What is Adobe Illustrator 9?

Legal Notice: I found some available serial numbers in SIT Image so I could proceed the installation. And the software is kind of running in AUTHORIZED STATUS.

(from @mt.wang - who added the screenshot from a PC)


The rivalry between Adobe Illustrator and Macromedia FreeHand is right up there with King Kong and Godzilla or the Boston Red Sox and the New York Yankees. Recently, Macromedia stole Adobe’s thunder by coming to market quicker with rev 9 of its vector-drawing software. But with the release of Illustrator 9, Adobe delivers a knockout punch, including transparency and Web-focused features that just may change the way we think about vector illustration programs.

We had Illustrator 9 up and running on our tangerine iBook in no time. It’s a good thing we added that extra RAM, because Illustrator likes a lot of it (64MB, to be exact), and that’s without getting into the heavy stuff. Illustrator ran more comfortably on our “serious” work machine, a 400MHz blue-and-white G3 with 384MB of RAM. It turns out that the app needs all of that RAM to give us what illustrators around the world have been asking for since the beginning of Macintosh time — transparency. FreeHand users will claim they’ve had transparency since version 8 via Lens Effects, but FreeHand offers the $10-Rolex-you-bought-on-37th-Street kind of transparency. Illustrator is the real thing because transparency isn’t simply an effect you apply, but rather an integral part of the program.

To start, you can control how see-through an object is via the opacity slider in the new Transparency palette. You can also apply different blending modes (multiply, lighten, luminosity, and so on) just as in Photoshop, but Illustrator takes it all a step further by allowing you to apply these settings to any kind of object, group, or layer — even placed images, gradients, patterns, or brushes.

Turns out Illustrator has a soft side to it. How many times have you wanted to give a vector object a soft, feathered edge? Illustrator’s new Live Effects lets you feather edges, apply soft drop shadows, and use other Photoshop filters such as Gaussian Blur. And it’s all live, meaning you can change the settings of your effects at any time without losing detail.

The Appearance palette (yes, another palette — Illustrator has 24 of them now) is where you can take control of live effects by combining and arranging several different effects on a single object. For example, with the Live Shape effect you can create shapes that grow automatically to fit text (great for making Web navigation buttons). Also, you can now assign multiple-stroke and multiple-fill attributes to single objects. Once you’ve applied effects and attributes to an object, you can define it as a style and apply it to any other object via Illustrator’s new Object Styles palette.

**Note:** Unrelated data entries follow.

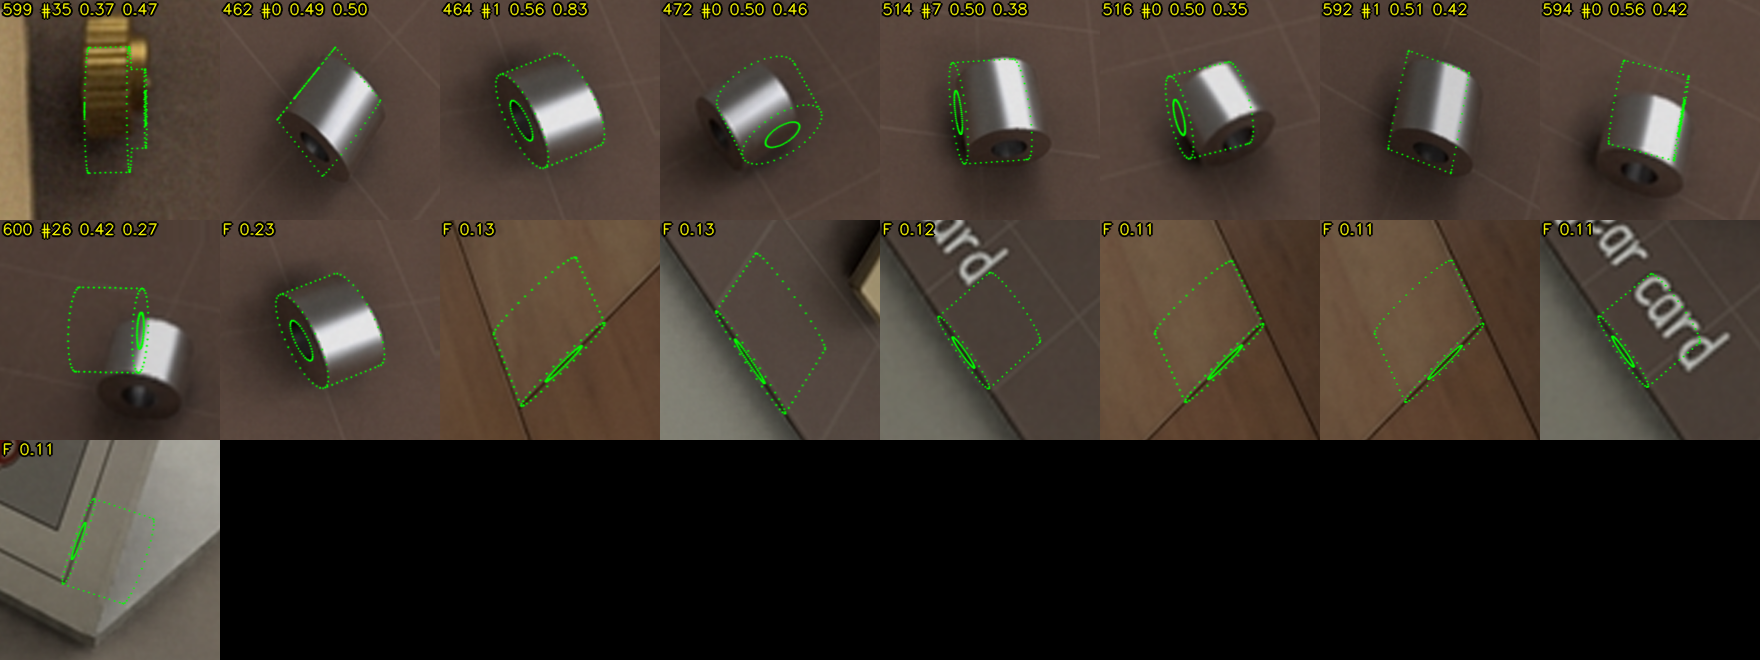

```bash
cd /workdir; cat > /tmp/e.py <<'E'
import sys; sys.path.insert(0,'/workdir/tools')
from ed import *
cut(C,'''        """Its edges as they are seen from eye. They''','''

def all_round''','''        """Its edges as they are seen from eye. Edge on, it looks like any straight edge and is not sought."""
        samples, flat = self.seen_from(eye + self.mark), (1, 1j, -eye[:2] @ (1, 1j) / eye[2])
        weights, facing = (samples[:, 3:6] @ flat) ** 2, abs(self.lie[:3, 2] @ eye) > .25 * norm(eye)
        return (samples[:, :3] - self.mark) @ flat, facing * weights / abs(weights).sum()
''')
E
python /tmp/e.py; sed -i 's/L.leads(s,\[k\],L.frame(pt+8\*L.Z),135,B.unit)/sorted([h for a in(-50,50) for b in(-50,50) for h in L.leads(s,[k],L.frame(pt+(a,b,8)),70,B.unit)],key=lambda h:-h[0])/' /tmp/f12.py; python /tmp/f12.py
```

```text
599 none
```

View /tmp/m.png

If you use masks often, you’ll be happy to know that Illustrator 9 can apply transparent effects on masks as well using a feature called an Opacity Mask. This allows you to use levels of gray to define a mask, enabling you to give photos soft edges... Another kind of mask, a Layer Clipping Mask, allows the top-most object on a layer to become a mask for all objects and sublayers beneath it.

Speaking of layers, Illustrator 9 introduces nested layers — the ability to put sub-layers within a layer. Hiding a layer hides any sublayers within it, and a layer mask will also mask objects on sublayers beneath it. Since you can apply live effects and transparency to a layer itself, simply dragging a sublayer into another layer can change its appearance.

In addition, Illustrator 9 boasts greater compatibility with Photoshop. While version 8 introduced the ability to export layers into Photoshop, version 9 lets you export editable text (if it’s on its own layer) into Photoshop. Photoshop will also recognize Illustrator’s transparency settings.

Playing catch-up with FreeHand, Illustrator adds features like a lasso selection tool, a Simplify command to reduce the number of points on a path, and customizable keyboard shortcuts for almost any tool or menu command. Illustrator still lacks support for multiple pages, required for preparing multipage PDF documents. This omission is surprising given that Illustrator’s native format is actually PDF-based. Necessary to support transparency, this format makes for larger file sizes; however, with Apple’s Quartz technology on the horizon in OS X, PDF looks like the direction of the future.

If you’re a print designer, chances are you’ve had to handle trapping issues. Illustrator 9 introduces a new preview mode called Overprint Preview, which allows you to view your traps and overprints onscreen. If you’re a Web designer, Adobe hasn’t forgotten about you, either. Another view mode called Pixel Preview gives you the option to face the cold, hard truth about how your art will look rendered on a computer screen...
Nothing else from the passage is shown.